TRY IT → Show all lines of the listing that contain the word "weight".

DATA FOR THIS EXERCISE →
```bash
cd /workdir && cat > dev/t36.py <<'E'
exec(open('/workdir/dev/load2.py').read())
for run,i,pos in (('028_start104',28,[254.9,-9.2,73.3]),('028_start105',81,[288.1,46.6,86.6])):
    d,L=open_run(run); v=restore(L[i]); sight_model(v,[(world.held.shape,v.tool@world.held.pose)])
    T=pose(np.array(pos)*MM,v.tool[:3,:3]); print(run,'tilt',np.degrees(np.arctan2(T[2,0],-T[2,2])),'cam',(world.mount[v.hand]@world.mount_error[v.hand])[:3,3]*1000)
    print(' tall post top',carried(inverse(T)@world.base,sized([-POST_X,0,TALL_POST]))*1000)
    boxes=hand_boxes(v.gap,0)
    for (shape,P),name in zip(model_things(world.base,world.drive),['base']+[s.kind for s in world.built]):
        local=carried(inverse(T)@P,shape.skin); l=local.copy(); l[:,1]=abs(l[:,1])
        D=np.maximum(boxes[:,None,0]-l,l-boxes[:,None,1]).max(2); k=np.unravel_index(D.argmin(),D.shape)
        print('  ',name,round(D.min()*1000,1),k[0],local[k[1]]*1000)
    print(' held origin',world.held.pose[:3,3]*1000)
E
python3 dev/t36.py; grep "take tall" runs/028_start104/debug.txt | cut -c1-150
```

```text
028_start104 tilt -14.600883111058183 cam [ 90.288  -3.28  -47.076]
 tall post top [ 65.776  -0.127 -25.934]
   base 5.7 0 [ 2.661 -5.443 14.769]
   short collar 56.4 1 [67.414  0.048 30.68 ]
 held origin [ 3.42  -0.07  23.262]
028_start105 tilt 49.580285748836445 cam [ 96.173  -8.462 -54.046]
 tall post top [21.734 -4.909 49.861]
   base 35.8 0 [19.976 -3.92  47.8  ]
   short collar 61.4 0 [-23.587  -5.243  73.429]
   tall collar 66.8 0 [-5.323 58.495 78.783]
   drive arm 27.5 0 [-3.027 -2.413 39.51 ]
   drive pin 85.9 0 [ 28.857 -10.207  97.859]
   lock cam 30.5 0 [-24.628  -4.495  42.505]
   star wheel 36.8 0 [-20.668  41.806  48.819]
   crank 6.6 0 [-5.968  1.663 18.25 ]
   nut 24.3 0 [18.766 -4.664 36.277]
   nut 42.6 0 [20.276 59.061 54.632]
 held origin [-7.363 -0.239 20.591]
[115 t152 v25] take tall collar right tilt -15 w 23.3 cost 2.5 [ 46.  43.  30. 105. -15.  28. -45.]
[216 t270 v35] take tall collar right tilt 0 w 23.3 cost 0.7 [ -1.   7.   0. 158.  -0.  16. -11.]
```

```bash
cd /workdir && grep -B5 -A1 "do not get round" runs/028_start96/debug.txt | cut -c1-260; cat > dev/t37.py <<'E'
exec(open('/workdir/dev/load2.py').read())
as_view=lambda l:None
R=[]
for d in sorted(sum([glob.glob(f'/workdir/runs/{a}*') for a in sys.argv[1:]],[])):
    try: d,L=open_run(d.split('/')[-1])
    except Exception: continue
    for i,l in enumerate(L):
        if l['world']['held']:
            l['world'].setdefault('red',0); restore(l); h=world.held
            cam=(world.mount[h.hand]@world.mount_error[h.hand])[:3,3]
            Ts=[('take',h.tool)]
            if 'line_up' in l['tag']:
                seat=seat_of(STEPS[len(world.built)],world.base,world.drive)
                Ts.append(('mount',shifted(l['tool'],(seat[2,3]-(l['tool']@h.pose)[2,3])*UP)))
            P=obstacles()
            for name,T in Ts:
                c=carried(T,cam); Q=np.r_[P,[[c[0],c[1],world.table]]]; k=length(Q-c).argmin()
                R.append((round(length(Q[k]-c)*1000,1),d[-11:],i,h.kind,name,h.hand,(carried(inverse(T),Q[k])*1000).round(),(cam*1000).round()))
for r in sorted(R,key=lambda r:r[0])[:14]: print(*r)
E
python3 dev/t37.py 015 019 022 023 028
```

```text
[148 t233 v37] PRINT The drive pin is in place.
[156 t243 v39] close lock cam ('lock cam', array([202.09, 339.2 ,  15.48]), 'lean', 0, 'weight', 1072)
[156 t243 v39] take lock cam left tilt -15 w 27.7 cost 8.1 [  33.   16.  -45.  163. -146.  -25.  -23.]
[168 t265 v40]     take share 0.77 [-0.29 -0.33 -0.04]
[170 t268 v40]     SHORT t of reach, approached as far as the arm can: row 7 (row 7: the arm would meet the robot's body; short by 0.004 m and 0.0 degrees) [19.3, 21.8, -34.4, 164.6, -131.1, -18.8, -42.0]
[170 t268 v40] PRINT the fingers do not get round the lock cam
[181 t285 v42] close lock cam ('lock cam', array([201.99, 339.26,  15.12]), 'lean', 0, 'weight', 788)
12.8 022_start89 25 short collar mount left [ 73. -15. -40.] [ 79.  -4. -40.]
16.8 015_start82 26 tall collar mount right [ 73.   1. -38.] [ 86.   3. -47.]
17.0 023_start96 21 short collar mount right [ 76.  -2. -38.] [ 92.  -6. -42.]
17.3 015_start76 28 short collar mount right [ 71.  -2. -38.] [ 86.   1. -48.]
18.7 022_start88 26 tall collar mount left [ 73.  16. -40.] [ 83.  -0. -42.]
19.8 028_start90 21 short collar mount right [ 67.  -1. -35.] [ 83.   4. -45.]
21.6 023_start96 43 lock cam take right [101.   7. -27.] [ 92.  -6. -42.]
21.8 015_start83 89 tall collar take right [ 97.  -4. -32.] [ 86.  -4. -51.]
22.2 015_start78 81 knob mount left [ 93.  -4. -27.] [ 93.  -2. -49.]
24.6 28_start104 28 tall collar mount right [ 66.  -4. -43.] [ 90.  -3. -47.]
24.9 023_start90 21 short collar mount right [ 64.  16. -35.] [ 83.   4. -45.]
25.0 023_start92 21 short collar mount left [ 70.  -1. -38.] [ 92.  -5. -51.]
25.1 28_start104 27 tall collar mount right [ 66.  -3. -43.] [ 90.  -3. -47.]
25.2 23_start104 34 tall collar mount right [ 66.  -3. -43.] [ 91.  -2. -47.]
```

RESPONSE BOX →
[156 t243 v39] close lock cam ('lock cam', array([202.09, 339.2 ,  15.48]), 'lean', 0, 'weight', 1072)
[181 t285 v42] close lock cam ('lock cam', array([201.99, 339.26,  15.12]), 'lean', 0, 'weight', 788)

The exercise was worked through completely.